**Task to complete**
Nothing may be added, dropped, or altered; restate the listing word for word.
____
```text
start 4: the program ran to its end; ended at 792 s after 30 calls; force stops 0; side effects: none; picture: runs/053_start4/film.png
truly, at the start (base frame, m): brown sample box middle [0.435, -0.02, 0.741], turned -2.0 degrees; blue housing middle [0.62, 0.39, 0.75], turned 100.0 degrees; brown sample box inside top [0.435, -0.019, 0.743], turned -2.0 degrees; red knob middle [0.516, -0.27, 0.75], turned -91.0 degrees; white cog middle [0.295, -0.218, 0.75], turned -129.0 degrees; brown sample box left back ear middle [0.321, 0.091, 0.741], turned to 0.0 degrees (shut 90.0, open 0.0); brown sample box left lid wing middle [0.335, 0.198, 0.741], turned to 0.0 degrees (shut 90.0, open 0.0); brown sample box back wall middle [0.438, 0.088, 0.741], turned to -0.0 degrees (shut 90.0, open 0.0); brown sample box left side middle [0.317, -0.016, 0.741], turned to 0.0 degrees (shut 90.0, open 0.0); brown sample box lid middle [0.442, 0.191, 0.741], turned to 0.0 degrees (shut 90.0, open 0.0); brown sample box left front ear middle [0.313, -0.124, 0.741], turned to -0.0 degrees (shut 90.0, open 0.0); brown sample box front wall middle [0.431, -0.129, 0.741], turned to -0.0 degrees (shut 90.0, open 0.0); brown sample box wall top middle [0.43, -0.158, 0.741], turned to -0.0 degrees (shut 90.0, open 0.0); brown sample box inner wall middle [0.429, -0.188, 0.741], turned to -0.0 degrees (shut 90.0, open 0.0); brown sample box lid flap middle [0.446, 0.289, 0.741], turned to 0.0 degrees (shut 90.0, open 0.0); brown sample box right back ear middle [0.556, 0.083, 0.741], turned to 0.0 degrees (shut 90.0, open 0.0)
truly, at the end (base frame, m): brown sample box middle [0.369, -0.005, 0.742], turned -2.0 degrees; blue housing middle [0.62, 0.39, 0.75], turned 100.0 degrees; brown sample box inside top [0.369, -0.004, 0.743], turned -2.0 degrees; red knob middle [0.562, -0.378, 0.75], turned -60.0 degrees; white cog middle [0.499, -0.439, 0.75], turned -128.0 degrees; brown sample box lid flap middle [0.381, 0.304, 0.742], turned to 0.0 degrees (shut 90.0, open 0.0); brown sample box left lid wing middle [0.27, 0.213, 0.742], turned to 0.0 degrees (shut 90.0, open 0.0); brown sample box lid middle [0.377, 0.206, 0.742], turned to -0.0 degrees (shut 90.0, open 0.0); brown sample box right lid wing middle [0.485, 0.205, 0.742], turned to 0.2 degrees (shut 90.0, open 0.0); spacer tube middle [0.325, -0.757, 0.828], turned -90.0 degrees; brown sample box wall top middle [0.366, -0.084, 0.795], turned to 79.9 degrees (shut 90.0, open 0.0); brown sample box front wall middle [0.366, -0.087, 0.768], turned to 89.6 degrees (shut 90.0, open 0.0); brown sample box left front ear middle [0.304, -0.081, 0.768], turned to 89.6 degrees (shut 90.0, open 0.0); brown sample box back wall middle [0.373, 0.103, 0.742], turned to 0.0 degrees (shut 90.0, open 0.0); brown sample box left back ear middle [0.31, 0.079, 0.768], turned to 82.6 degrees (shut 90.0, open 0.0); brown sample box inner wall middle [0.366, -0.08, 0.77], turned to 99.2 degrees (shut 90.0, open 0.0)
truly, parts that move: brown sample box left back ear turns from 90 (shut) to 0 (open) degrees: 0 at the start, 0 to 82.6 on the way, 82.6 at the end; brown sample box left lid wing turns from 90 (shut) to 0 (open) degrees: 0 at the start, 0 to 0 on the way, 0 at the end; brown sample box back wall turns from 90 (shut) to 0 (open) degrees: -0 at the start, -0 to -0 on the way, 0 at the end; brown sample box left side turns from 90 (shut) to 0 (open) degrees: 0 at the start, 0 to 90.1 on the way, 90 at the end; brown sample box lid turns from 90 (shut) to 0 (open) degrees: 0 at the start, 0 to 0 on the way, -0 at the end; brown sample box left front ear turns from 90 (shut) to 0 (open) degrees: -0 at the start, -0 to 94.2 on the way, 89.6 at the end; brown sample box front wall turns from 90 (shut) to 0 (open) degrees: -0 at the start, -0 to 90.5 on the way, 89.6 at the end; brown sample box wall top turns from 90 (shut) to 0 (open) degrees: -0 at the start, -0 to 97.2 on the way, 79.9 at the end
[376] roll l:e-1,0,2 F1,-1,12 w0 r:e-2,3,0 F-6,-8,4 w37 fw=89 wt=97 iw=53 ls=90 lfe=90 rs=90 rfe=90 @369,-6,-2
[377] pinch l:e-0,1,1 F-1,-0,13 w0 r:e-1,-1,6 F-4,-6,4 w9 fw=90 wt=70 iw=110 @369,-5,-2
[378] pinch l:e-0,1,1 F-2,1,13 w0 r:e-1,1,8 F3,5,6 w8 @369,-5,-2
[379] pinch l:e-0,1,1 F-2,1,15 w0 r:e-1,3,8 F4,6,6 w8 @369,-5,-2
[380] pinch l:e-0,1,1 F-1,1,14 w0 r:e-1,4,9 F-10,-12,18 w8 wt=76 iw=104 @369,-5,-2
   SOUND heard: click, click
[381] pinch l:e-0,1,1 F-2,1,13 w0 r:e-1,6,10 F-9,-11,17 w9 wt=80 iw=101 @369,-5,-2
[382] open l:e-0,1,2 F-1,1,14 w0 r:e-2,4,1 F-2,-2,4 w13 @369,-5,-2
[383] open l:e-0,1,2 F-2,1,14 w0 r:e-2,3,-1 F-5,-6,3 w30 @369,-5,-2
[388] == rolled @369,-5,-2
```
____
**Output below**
```text
start 4: the program ran to its end; ended at 792 s after 30 calls; force stops 0; side effects: none; picture: runs/053_start4/film.png
truly, at the start (base frame, m): brown sample box middle [0.435, -0.02, 0.741], turned -2.0 degrees; blue housing middle [0.62, 0.39, 0.75], turned 100.0 degrees; brown sample box inside top [0.435, -0.019, 0.743], turned -2.0 degrees; red knob middle [0.516, -0.27, 0.75], turned -91.0 degrees; white cog middle [0.295, -0.218, 0.75], turned -129.0 degrees; brown sample box left back ear middle [0.321, 0.091, 0.741], turned to 0.0 degrees (shut 90.0, open 0.0); brown sample box left lid wing middle [0.335, 0.198, 0.741], turned to 0.0 degrees (shut 90.0, open 0.0); brown sample box back wall middle [0.438, 0.088, 0.741], turned to -0.0 degrees (shut 90.0, open 0.0); brown sample box left side middle [0.317, -0.016, 0.741], turned to 0.0 degrees (shut 90.0, open 0.0); brown sample box lid middle [0.442, 0.191, 0.741], turned to 0.0 degrees (shut 90.0, open 0.0); brown sample box left front ear middle [0.313, -0.124, 0.741], turned to -0.0 degrees (shut 90.0, open 0.0); brown sample box front wall middle [0.431, -0.129, 0.741], turned to -0.0 degrees (shut 90.0, open 0.0); brown sample box wall top middle [0.43, -0.158, 0.741], turned to -0.0 degrees (shut 90.0, open 0.0); brown sample box inner wall middle [0.429, -0.188, 0.741], turned to -0.0 degrees (shut 90.0, open 0.0); brown sample box lid flap middle [0.446, 0.289, 0.741], turned to 0.0 degrees (shut 90.0, open 0.0); brown sample box right back ear middle [0.556, 0.083, 0.741], turned to 0.0 degrees (shut 90.0, open 0.0)
truly, at the end (base frame, m): brown sample box middle [0.369, -0.005, 0.742], turned -2.0 degrees; blue housing middle [0.62, 0.39, 0.75], turned 100.0 degrees; brown sample box inside top [0.369, -0.004, 0.743], turned -2.0 degrees; red knob middle [0.562, -0.378, 0.75], turned -60.0 degrees; white cog middle [0.499, -0.439, 0.75], turned -128.0 degrees; brown sample box lid flap middle [0.381, 0.304, 0.742], turned to 0.0 degrees (shut 90.0, open 0.0); brown sample box left lid wing middle [0.27, 0.213, 0.742], turned to 0.0 degrees (shut 90.0, open 0.0); brown sample box lid middle [0.377, 0.206, 0.742], turned to -0.0 degrees (shut 90.0, open 0.0); brown sample box right lid wing middle [0.485, 0.205, 0.742], turned to 0.2 degrees (shut 90.0, open 0.0); spacer tube middle [0.325, -0.757, 0.828], turned -90.0 degrees; brown sample box wall top middle [0.366, -0.084, 0.795], turned to 79.9 degrees (shut 90.0, open 0.0); brown sample box front wall middle [0.366, -0.087, 0.768], turned to 89.6 degrees (shut 90.0, open 0.0); brown sample box left front ear middle [0.304, -0.081, 0.768], turned to 89.6 degrees (shut 90.0, open 0.0); brown sample box back wall middle [0.373, 0.103, 0.742], turned to 0.0 degrees (shut 90.0, open 0.0); brown sample box left back ear middle [0.31, 0.079, 0.768], turned to 82.6 degrees (shut 90.0, open 0.0); brown sample box inner wall middle [0.366, -0.08, 0.77], turned to 99.2 degrees (shut 90.0, open 0.0)
truly, parts that move: brown sample box left back ear turns from 90 (shut) to 0 (open) degrees: 0 at the start, 0 to 82.6 on the way, 82.6 at the end; brown sample box left lid wing turns from 90 (shut) to 0 (open) degrees: 0 at the start, 0 to 0 on the way, 0 at the end; brown sample box back wall turns from 90 (shut) to 0 (open) degrees: -0 at the start, -0 to -0 on the way, 0 at the end; brown sample box left side turns from 90 (shut) to 0 (open) degrees: 0 at the start, 0 to 90.1 on the way, 90 at the end; brown sample box lid turns from 90 (shut) to 0 (open) degrees: 0 at the start, 0 to 0 on the way, -0 at the end; brown sample box left front ear turns from 90 (shut) to 0 (open) degrees: -0 at the start, -0 to 94.2 on the way, 89.6 at the end; brown sample box front wall turns from 90 (shut) to 0 (open) degrees: -0 at the start, -0 to 90.5 on the way, 89.6 at the end; brown sample box wall top turns from 90 (shut) to 0 (open) degrees: -0 at the start, -0 to 97.2 on the way, 79.9 at the end
[376] roll l:e-1,0,2 F1,-1,12 w0 r:e-2,3,0 F-6,-8,4 w37 fw=89 wt=97 iw=53 ls=90 lfe=90 rs=90 rfe=90 @369,-6,-2
[377] pinch l:e-0,1,1 F-1,-0,13 w0 r:e-1,-1,6 F-4,-6,4 w9 fw=90 wt=70 iw=110 @369,-5,-2
[378] pinch l:e-0,1,1 F-2,1,13 w0 r:e-1,1,8 F3,5,6 w8 @369,-5,-2
[379] pinch l:e-0,1,1 F-2,1,15 w0 r:e-1,3,8 F4,6,6 w8 @369,-5,-2
[380] pinch l:e-0,1,1 F-1,1,14 w0 r:e-1,4,9 F-10,-12,18 w8 wt=76 iw=104 @369,-5,-2
   SOUND heard: click, click
[381] pinch l:e-0,1,1 F-2,1,13 w0 r:e-1,6,10 F-9,-11,17 w9 wt=80 iw=101 @369,-5,-2
[382] open l:e-0,1,2 F-1,1,14 w0 r:e-2,4,1 F-2,-2,4 w13 @369,-5,-2
[383] open l:e-0,1,2 F-2,1,14 w0 r:e-2,3,-1 F-5,-6,3 w30 @369,-5,-2
[388] == rolled @369,-5,-2
```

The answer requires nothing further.